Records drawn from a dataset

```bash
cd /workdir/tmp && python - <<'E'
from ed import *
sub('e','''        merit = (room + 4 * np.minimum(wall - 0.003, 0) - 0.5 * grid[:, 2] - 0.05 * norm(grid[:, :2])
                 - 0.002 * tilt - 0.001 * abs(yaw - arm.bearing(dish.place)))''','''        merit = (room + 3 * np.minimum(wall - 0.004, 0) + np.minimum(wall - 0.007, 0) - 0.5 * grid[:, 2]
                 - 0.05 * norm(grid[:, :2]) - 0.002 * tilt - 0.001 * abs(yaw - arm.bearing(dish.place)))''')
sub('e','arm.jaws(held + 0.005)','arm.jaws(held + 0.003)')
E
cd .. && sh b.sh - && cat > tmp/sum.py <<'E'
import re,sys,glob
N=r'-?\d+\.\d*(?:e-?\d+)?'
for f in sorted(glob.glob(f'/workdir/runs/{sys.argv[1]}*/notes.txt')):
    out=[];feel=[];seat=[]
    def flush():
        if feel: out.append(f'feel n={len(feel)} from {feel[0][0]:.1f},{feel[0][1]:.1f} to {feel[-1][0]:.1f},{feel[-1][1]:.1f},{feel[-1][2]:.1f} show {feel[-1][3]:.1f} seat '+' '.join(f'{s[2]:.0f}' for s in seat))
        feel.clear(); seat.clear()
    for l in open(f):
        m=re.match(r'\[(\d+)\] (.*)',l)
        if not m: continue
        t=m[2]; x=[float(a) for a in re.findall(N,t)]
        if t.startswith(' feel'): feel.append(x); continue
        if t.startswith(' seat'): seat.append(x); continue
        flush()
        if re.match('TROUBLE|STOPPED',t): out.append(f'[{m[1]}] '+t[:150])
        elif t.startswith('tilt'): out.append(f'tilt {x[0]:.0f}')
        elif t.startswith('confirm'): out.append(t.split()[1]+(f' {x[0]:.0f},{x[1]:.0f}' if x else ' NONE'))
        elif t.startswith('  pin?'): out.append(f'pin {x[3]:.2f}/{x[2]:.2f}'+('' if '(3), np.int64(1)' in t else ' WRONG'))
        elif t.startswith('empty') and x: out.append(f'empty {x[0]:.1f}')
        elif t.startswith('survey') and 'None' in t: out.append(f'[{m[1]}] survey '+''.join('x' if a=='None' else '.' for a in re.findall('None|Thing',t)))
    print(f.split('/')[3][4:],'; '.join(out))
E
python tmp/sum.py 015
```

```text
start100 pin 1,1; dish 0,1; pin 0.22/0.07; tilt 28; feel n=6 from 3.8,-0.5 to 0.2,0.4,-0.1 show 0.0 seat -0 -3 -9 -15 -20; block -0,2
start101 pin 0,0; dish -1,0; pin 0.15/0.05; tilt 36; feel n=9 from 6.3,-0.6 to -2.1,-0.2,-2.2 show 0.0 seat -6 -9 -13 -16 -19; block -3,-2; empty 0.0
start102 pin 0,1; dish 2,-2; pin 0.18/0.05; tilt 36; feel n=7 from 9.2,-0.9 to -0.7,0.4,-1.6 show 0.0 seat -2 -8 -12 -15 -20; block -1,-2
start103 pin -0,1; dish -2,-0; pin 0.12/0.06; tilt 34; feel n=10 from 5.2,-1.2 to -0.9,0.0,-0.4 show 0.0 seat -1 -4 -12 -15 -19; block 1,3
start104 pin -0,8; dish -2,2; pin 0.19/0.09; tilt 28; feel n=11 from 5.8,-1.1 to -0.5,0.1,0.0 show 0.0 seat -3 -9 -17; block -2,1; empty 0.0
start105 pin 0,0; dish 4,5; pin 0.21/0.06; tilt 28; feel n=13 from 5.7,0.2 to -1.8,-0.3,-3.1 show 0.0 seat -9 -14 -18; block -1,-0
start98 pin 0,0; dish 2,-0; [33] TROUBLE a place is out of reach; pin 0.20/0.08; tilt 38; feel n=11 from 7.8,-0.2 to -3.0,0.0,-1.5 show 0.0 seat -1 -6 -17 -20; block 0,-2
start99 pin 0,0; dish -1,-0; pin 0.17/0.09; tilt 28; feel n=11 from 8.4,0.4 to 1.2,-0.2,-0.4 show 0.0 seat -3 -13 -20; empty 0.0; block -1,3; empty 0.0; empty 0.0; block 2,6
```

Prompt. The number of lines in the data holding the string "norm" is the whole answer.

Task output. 2